Studio album by Adamski
- Released: 1 October 1990
- Recorded: 1989–90
- Genres: Acid house; house;
- Label: MCA
- Producer: Adamski

Adamski chronology
| Liveandirect (1989) | Doctor Adamski's Musical Pharmacy (1990) | Naughty (1992) |

= Doctor Adamski's Musical Pharmacy =

Doctor Adamski's Musical Pharmacy is the first studio album, second album overall, by English acid house DJ and record producer Adamski, released on 1 October 1990 on MCA Records. It includes the UK number one single "Killer", featuring singer Seal on vocals, which was also a top 10 hit worldwide, plus an extended version of the previous single "N-R-G" (UK No. 12) and follow-up singles "The Space Jungle" (UK No. 7) and "Flashback Jack" (UK No. 46).

==Critical reception==

Chuck Eddy from Entertainment Weekly felt the album "is less pretentious, more varied, and more fun. This time he tries to sing, and while he retains the electronic keyboard doodling he started out with, here he uses it as a break in the action rather than as an end in itself."

Professional ratings
Review scores
| Source | Rating |
| AllMusic | Star Half star |
| Chicago Tribune | Star |
| Entertainment Weekly | B |

==Track listing==
All tracks written by Adam Tinley, except where noted.

| No. | Title | Writer(s) | Length |
|---|---|---|---|
| 1. | "Flashback Jack" |  | 4:23 |
| 2. | "Eighth House" |  | 4:18 |
| 3. | "Future Freak" |  | 3:15 |
| 4. | "Squiggy Groove" |  | 4:43 |
| 5. | "Soul Kitsch Inc" |  | 5:27 |
| 6. | "Killer" | Tinley; Seal; | 4:10 |
| 7. | "Space Jungle" | Otis Blackwell; Elvis Presley; Tinley; | 3:50 |
| 8. | "Future Freak (Supernova Bossanova)" |  | 7:18 |
| 9. | "Everything Is Fine" |  | 4:19 |
| 10. | "I Want You Back" |  | 5:26 |
| 11. | "N.R.G. Symphony in F Minor" |  | 8:24 |
| 12. | "Pipe Groover" |  | 4:32 |
| 13. | "Space Jungle" (Earthquake Mix) | Blackwell; Presley; Tinley; | 6:09 |
| 14. | "Over Killer" | Tinley; Seal; | 4:54 |

==Personnel==
- Adamski – vocals, producer, assistant producer
- Natalie – all the girl voices
- Ricky Lyte – rapping (track 7)
- Toe B. Harrison – bongos (track 8)
- Dan Bates – engineer
- Eugene Romain – engineer (track 12)
- Mike "Spike" Drake – engineer (track 6)

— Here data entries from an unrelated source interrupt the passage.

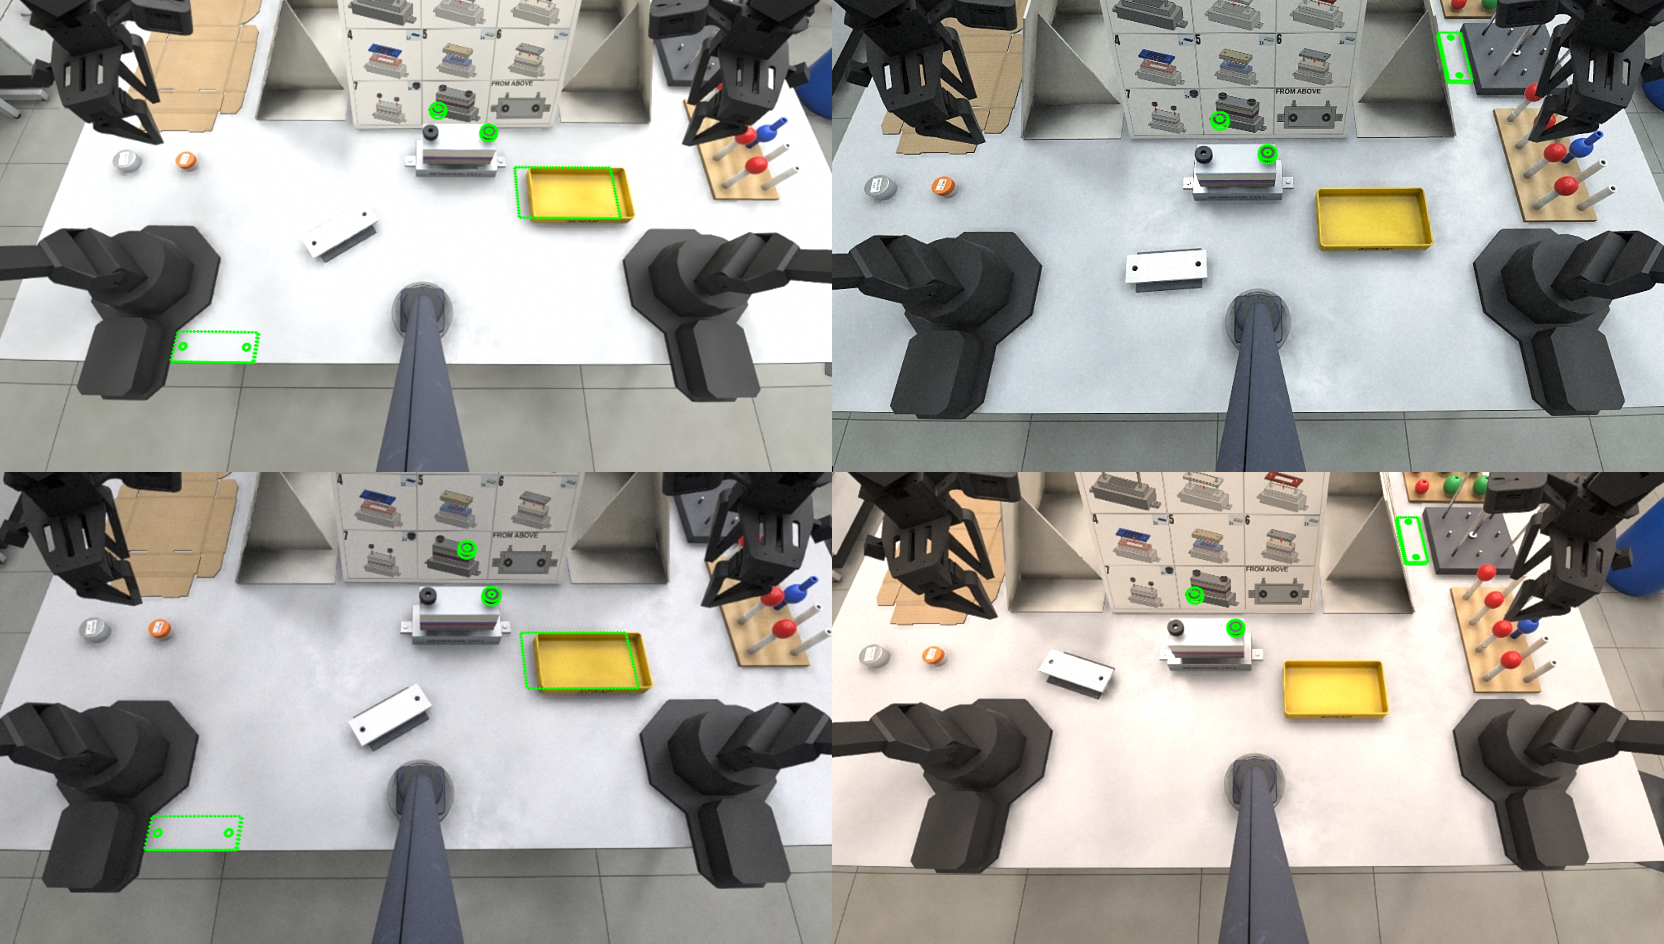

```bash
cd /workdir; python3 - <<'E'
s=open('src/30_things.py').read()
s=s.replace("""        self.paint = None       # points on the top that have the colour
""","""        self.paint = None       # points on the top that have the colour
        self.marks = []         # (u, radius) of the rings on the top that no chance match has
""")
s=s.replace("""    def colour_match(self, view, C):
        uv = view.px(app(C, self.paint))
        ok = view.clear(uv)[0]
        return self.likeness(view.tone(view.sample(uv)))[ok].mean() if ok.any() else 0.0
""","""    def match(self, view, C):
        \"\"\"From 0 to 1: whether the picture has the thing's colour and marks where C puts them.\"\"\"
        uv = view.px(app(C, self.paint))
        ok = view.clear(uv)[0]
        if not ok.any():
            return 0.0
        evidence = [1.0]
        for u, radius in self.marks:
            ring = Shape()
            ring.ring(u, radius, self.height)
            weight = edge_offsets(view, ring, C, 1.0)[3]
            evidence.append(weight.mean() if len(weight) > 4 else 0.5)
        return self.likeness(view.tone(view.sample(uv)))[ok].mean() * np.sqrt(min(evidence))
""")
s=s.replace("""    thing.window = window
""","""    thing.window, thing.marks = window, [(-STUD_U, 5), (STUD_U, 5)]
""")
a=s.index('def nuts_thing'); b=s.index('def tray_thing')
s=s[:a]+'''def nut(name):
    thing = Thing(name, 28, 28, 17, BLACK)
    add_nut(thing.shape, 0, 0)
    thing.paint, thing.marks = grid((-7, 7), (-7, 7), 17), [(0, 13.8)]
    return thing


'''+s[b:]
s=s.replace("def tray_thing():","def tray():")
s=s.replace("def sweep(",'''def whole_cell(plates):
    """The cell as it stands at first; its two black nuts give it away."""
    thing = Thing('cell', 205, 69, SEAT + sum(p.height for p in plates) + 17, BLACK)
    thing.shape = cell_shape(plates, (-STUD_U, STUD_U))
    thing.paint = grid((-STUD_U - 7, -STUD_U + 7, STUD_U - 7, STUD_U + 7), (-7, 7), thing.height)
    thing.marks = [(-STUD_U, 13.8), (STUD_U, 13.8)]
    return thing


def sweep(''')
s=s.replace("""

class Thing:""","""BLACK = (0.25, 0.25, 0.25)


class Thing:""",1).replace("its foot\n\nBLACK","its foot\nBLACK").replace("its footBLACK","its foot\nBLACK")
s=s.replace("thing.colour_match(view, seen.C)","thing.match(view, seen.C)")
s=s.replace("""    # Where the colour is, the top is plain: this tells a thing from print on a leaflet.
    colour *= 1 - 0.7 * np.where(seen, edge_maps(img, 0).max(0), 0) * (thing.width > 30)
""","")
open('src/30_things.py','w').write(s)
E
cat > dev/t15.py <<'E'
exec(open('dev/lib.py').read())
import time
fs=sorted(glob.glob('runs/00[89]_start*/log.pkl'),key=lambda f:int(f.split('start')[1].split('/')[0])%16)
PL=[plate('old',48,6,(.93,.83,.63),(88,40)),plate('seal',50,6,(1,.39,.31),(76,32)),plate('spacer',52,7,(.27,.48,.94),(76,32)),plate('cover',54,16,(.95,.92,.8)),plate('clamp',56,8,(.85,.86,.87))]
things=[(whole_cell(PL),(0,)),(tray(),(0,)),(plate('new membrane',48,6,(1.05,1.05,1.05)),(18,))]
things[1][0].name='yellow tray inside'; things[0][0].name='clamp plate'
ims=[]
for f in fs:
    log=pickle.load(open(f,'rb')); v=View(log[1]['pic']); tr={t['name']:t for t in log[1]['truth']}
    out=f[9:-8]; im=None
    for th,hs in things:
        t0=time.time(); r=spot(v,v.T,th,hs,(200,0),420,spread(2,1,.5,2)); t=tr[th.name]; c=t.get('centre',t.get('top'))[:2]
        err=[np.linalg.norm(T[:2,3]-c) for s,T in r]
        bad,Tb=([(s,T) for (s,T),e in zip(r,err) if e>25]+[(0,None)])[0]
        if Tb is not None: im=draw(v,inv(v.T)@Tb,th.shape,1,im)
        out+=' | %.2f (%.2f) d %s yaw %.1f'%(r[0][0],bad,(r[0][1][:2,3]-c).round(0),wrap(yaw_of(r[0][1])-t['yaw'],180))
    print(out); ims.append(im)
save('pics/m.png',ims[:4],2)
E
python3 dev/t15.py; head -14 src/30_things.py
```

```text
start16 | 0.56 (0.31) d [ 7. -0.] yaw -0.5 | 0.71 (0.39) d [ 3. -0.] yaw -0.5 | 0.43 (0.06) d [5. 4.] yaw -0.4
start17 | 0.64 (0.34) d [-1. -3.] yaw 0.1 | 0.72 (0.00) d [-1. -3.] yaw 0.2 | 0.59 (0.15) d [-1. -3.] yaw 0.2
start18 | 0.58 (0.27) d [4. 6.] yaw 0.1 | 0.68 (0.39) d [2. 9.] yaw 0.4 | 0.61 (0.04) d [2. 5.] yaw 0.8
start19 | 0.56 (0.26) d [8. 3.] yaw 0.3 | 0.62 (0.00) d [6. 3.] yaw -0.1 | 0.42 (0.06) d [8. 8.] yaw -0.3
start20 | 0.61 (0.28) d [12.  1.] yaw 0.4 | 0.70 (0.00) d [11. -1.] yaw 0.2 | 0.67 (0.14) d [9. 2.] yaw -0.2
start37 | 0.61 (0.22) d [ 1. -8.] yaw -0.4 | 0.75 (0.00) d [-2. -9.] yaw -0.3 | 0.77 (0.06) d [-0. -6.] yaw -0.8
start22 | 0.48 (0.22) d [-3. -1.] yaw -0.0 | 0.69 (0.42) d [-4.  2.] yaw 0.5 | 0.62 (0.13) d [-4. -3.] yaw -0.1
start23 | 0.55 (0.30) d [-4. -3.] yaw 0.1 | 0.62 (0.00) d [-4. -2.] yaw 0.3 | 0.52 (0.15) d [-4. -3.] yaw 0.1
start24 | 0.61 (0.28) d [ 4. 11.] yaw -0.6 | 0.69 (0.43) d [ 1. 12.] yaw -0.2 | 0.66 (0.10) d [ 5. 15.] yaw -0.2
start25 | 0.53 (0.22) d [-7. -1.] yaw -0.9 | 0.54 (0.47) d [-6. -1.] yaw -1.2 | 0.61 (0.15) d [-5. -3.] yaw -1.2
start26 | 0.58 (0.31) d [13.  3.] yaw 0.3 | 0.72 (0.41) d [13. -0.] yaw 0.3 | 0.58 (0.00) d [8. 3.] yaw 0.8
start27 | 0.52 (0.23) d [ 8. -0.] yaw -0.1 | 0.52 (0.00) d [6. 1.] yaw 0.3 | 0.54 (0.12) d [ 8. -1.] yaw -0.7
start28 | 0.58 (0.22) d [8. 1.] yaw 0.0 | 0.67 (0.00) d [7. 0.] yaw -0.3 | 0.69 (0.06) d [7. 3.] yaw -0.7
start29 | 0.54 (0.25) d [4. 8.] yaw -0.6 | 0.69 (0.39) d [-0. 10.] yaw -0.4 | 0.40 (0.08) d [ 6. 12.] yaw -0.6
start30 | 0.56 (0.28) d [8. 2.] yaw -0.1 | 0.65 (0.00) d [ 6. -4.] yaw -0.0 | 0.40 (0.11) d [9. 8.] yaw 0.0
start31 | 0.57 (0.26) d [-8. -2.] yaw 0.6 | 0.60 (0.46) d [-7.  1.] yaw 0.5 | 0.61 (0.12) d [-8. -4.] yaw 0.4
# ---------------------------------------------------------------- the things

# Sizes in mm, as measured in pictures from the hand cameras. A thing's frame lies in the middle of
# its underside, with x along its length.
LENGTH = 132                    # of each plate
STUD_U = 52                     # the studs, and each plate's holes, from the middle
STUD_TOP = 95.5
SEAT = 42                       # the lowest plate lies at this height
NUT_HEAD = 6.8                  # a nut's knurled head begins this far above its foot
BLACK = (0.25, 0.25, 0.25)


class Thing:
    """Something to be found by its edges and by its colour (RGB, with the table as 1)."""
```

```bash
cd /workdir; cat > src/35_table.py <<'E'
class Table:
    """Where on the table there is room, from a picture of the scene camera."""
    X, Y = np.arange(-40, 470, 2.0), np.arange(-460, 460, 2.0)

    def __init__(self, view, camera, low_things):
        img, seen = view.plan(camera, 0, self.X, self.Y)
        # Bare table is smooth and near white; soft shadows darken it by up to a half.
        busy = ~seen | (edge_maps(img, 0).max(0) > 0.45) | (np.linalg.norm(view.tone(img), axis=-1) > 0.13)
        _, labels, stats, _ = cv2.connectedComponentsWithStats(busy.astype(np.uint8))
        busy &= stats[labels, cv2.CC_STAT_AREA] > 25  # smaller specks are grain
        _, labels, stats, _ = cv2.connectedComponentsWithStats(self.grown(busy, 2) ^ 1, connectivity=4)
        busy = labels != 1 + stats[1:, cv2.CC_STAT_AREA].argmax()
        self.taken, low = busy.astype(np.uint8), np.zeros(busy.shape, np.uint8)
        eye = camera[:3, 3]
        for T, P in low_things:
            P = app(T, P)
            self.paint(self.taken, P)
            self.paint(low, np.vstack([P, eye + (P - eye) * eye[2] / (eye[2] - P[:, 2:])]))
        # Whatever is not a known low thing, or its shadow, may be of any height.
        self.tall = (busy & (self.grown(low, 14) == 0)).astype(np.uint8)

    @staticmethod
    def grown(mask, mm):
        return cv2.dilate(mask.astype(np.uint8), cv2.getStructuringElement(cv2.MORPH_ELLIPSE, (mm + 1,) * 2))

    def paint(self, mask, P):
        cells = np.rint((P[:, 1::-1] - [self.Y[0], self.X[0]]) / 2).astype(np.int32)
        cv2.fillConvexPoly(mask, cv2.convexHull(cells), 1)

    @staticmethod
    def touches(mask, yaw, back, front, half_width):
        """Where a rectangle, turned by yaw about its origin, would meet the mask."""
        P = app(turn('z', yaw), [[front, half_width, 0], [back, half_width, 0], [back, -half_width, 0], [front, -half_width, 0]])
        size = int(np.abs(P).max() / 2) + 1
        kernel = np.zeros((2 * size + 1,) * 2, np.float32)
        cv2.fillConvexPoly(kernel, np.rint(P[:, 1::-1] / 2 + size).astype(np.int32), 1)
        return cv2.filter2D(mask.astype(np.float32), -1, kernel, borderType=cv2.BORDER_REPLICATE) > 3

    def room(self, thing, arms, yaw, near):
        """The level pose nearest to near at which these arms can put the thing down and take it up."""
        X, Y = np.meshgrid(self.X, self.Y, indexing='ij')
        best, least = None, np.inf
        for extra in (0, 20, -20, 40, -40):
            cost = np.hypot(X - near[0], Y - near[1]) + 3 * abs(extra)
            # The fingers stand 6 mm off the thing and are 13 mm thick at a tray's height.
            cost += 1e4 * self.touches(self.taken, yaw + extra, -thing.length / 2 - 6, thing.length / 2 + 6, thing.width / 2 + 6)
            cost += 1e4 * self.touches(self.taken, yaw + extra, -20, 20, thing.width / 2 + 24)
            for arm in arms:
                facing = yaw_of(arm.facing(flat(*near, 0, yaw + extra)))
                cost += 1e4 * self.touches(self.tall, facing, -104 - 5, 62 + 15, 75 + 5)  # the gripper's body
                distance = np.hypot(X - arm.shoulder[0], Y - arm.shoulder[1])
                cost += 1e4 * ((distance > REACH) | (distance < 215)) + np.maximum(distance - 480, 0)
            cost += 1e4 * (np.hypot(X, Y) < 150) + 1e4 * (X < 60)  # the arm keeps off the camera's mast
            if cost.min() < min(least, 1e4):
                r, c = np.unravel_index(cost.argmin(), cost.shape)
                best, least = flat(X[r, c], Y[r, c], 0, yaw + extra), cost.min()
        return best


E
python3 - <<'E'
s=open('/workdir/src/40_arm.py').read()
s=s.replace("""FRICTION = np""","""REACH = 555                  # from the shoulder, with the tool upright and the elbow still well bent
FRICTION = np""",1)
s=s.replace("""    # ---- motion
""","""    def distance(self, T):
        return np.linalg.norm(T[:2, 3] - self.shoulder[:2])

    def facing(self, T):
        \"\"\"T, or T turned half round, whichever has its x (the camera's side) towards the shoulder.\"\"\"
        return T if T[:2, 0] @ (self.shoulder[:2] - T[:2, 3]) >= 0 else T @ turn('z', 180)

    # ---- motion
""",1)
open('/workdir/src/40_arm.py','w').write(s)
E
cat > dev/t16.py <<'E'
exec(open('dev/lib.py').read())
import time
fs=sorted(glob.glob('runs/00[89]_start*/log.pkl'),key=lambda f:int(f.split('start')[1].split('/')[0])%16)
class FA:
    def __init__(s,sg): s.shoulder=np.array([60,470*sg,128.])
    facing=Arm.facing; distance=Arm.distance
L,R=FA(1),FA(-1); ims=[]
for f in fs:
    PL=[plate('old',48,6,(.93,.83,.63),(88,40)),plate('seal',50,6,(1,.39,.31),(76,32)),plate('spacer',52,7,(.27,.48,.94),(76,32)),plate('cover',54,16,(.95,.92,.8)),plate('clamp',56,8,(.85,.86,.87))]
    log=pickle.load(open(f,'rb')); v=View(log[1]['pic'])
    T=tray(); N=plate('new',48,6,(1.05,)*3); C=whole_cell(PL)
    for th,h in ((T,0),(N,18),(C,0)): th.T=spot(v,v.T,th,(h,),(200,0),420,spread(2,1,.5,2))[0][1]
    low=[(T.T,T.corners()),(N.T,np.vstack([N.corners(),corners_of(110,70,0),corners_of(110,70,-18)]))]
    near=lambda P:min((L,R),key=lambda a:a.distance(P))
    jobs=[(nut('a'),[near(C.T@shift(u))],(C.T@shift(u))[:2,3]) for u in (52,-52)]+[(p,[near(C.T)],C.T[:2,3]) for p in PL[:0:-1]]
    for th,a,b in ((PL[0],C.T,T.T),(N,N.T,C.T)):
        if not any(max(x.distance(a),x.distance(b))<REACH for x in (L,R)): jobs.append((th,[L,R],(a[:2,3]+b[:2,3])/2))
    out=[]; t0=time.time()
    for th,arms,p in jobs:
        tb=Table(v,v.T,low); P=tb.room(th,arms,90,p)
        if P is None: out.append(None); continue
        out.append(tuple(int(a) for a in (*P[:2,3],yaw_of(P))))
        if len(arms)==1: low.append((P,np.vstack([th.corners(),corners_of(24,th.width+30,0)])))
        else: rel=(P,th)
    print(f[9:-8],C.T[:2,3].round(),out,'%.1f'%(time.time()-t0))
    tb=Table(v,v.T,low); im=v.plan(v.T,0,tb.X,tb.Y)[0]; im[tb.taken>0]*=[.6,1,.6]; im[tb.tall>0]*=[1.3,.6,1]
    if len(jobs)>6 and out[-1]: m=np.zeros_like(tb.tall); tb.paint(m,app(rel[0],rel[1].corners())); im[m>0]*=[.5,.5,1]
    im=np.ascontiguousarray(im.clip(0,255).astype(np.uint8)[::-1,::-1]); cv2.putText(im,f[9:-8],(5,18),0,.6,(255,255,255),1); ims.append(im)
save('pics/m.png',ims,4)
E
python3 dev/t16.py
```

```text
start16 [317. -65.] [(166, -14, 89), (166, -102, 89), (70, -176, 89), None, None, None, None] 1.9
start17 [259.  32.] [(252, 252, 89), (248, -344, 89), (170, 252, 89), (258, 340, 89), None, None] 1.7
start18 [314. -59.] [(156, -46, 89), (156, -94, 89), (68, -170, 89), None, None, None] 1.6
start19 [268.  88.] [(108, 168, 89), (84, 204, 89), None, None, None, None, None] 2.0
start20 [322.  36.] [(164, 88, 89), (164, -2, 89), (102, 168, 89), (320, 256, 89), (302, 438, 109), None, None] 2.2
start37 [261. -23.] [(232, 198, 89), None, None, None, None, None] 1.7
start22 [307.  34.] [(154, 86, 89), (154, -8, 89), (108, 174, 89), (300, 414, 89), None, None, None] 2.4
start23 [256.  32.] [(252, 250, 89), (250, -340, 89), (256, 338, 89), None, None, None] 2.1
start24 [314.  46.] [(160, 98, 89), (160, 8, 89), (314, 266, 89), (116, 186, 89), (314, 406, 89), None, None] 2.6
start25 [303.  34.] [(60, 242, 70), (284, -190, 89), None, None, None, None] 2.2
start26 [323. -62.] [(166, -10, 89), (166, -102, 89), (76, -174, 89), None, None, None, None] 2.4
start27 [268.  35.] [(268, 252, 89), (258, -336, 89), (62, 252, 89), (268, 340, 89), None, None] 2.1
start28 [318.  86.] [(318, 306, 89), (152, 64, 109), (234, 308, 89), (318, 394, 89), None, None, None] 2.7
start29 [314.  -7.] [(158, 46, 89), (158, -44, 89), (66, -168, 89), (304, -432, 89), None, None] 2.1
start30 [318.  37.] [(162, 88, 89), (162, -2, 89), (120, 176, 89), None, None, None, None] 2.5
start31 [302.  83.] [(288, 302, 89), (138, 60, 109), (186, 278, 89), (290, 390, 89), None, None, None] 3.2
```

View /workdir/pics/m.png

==Charts and certifications==
===Weekly charts===

| Chart (1990) | Peak position |
|---|---|
| UK Albums (Official Charts) | 8 |

===Certifications===

| Region | Certification | Certified units/sales |
| United Kingdom (BPI) | Silver | 60,000^{^} |
^{^} Shipments figures based on certification alone.